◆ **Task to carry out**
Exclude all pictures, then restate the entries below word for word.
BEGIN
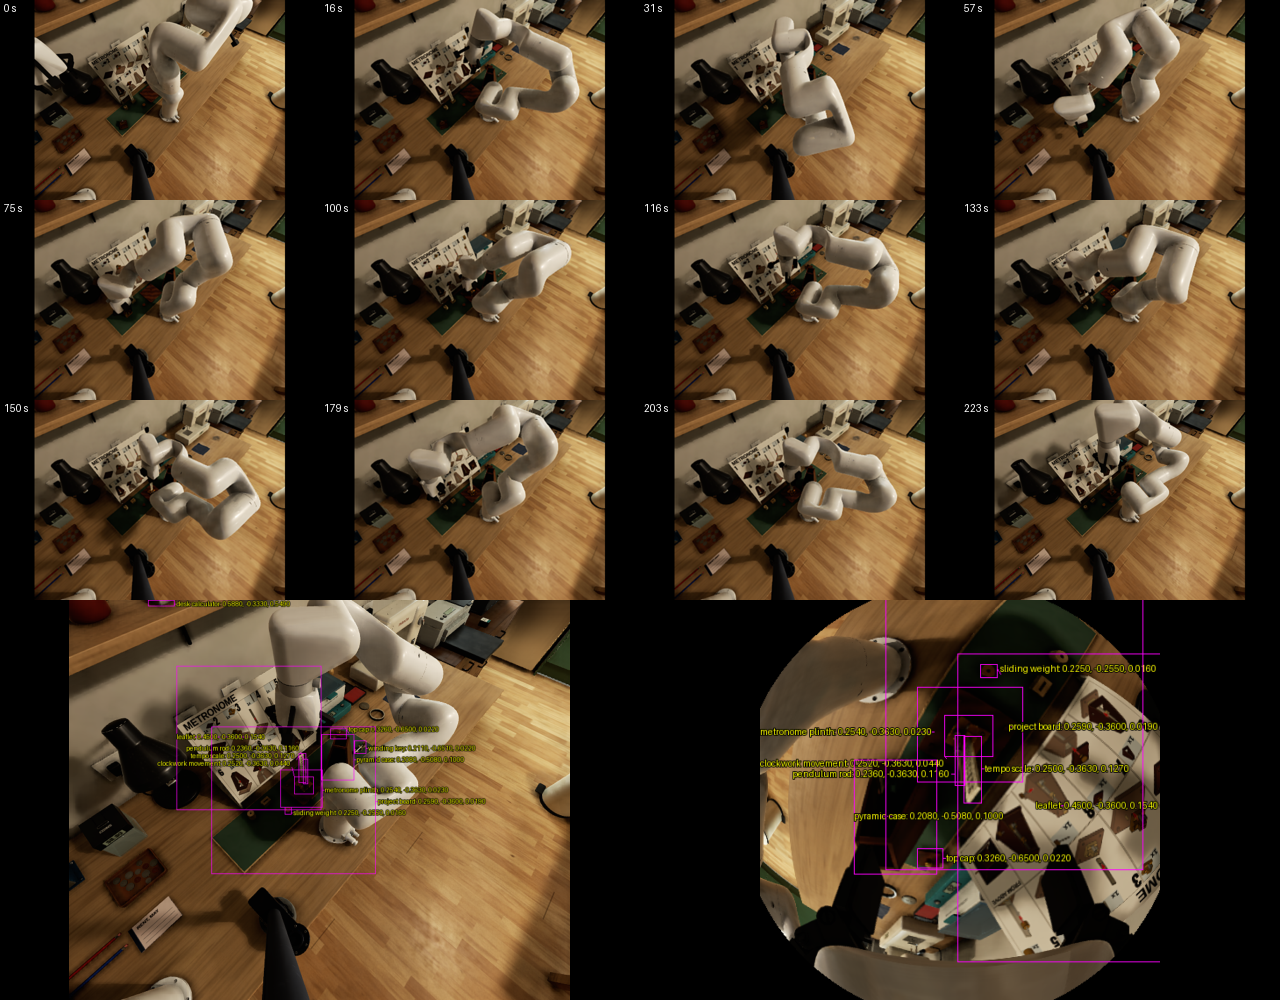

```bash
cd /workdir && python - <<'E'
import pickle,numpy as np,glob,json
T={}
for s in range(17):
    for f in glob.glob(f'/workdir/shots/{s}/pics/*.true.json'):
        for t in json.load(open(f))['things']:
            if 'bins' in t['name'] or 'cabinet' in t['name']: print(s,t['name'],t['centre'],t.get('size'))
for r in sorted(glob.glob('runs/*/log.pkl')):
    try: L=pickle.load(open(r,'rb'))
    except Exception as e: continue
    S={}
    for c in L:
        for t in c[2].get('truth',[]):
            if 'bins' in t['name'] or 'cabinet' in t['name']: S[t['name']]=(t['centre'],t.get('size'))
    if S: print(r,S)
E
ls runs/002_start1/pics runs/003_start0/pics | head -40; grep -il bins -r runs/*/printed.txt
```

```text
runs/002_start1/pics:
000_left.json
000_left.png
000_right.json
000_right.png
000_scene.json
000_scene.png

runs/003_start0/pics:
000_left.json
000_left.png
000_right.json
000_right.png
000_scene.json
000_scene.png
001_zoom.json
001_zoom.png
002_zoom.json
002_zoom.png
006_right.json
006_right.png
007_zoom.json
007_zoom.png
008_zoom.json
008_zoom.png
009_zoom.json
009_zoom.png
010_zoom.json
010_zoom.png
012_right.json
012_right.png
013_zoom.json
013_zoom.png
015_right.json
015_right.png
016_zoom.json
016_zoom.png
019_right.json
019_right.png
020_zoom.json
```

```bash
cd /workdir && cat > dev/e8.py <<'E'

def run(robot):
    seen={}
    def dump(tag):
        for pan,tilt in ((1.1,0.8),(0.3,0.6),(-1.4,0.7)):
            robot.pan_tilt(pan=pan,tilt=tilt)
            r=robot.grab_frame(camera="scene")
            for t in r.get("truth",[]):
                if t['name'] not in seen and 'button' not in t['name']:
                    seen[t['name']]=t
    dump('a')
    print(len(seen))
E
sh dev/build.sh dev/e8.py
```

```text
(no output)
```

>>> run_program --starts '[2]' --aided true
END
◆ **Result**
```bash
cd /workdir && python - <<'E'
import pickle,numpy as np,glob,json
T={}
for s in range(17):
    for f in glob.glob(f'/workdir/shots/{s}/pics/*.true.json'):
        for t in json.load(open(f))['things']:
            if 'bins' in t['name'] or 'cabinet' in t['name']: print(s,t['name'],t['centre'],t.get('size'))
for r in sorted(glob.glob('runs/*/log.pkl')):
    try: L=pickle.load(open(r,'rb'))
    except Exception as e: continue
    S={}
    for c in L:
        for t in c[2].get('truth',[]):
            if 'bins' in t['name'] or 'cabinet' in t['name']: S[t['name']]=(t['centre'],t.get('size'))
    if S: print(r,S)
E
ls runs/002_start1/pics runs/003_start0/pics | head -40; grep -il bins -r runs/*/printed.txt
```

```text
runs/002_start1/pics:
000_left.json
000_left.png
000_right.json
000_right.png
000_scene.json
000_scene.png

runs/003_start0/pics:
000_left.json
000_left.png
000_right.json
000_right.png
000_scene.json
000_scene.png
001_zoom.json
001_zoom.png
002_zoom.json
002_zoom.png
006_right.json
006_right.png
007_zoom.json
007_zoom.png
008_zoom.json
008_zoom.png
009_zoom.json
009_zoom.png
010_zoom.json
010_zoom.png
012_right.json
012_right.png
013_zoom.json
013_zoom.png
015_right.json
015_right.png
016_zoom.json
016_zoom.png
019_right.json
019_right.png
020_zoom.json
```

```bash
cd /workdir && cat > dev/e8.py <<'E'

def run(robot):
    seen={}
    def dump(tag):
        for pan,tilt in ((1.1,0.8),(0.3,0.6),(-1.4,0.7)):
            robot.pan_tilt(pan=pan,tilt=tilt)
            r=robot.grab_frame(camera="scene")
            for t in r.get("truth",[]):
                if t['name'] not in seen and 'button' not in t['name']:
                    seen[t['name']]=t
    dump('a')
    print(len(seen))
E
sh dev/build.sh dev/e8.py
```

```text
(no output)
```

>>> run_program --starts '[2]' --aided true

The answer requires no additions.